By this time, there was no repair possible for his ego. He felt like a complete idiot. He had made some of the stupidest mistakes, but the thing that was most annoying was how long it had taken to figure out what was wrong. The fixes had been so much faster than the diagnoses. And he made a mental note to himself that, once his bruised psyche felt back up to the task of actually inventing something new, he would develop a tool that could help debug power issues in his house.
SoC power is near the top of everyone’s list of things to pay attention to these days. The focus has primarily been on implementing power-reduction techniques, but verification has also been important. Two power formats, CPF and UPF (why have one standard when two will do?), were developed as a way to specify power intent; now a tool could tell what someone is trying to do and help build it. It could also be used to confirm that the result was consistent with the intent.

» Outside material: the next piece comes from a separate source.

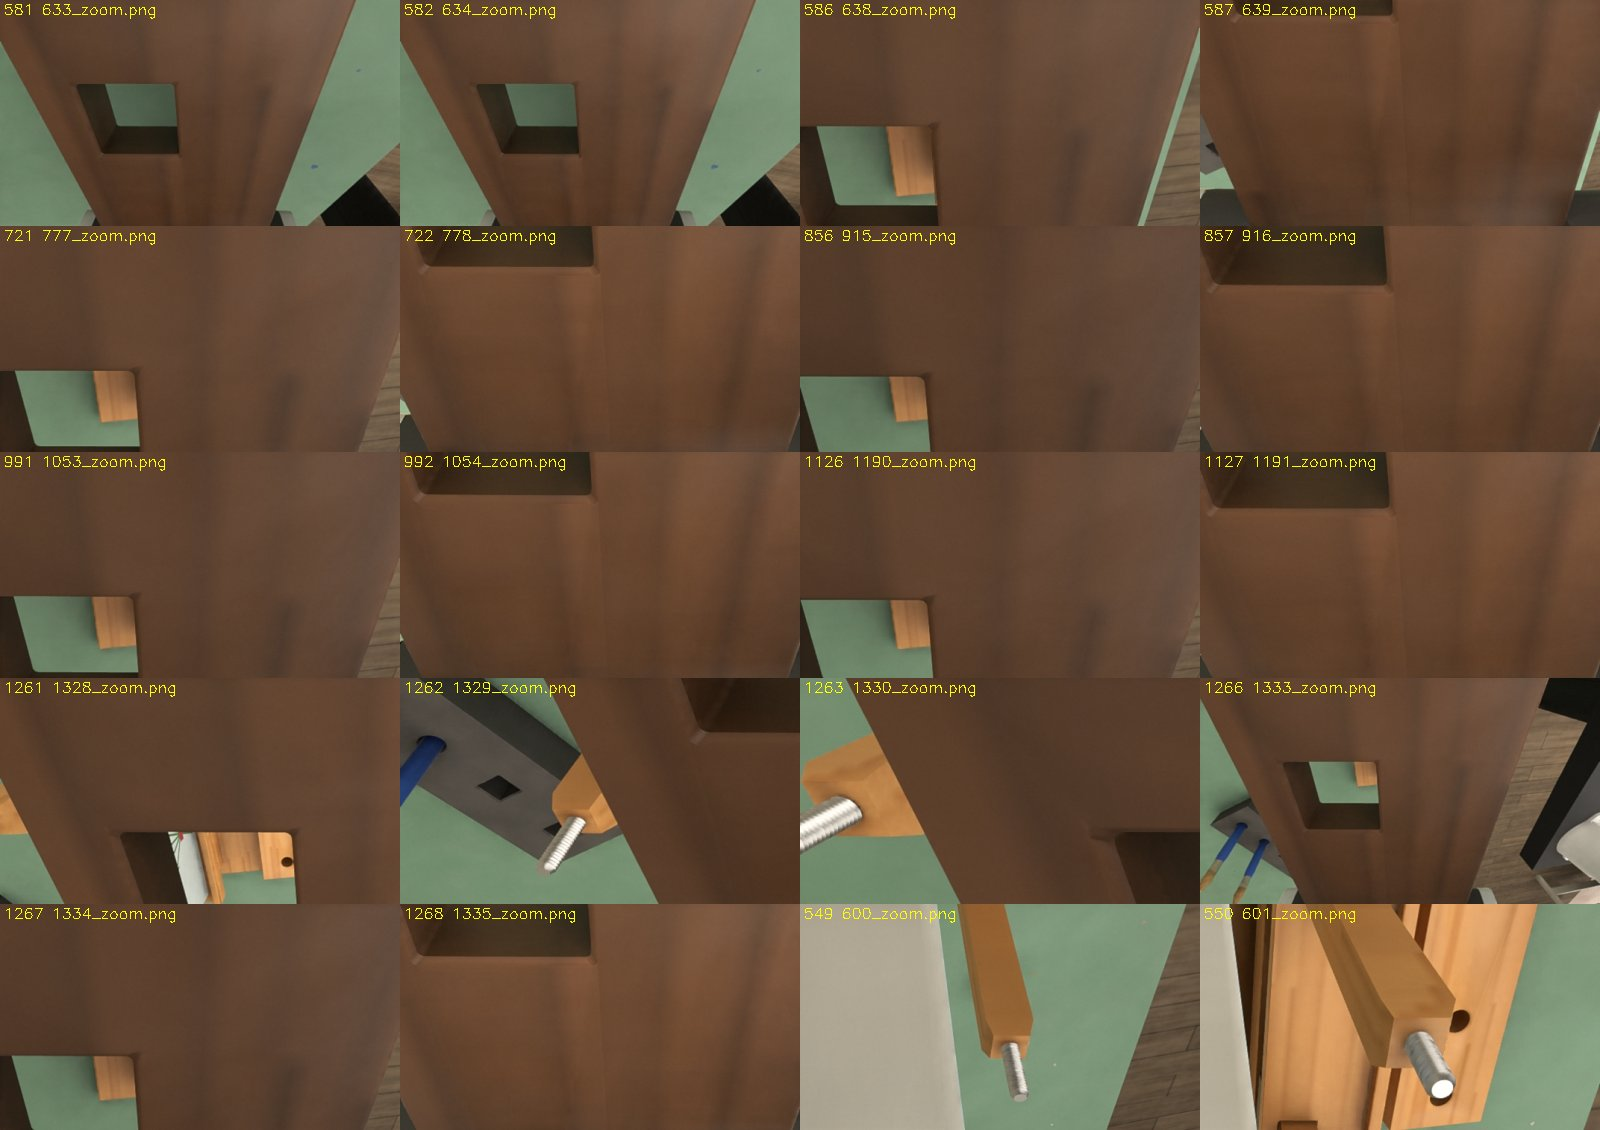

But what happens when verification fails? You’ve got to figure out where the problem is. And that’s where debug comes in. Springsoft has added a power module to its Verdi debug system to help address this. Whereas, under normal circumstances, power is there simply to support real signals, now power can be treated as if it’s a signal. You can go through the power structure, checking domains to see what’s on and off, confirming whether level shifters and isolation are in place, and use assertions just like you would with signals. It knows about the intended power structure by accepting both CPF and UPF formats.
It may not be able to debug issues with the toaster, but it will hopefully help keep your chip from heating up like a toaster.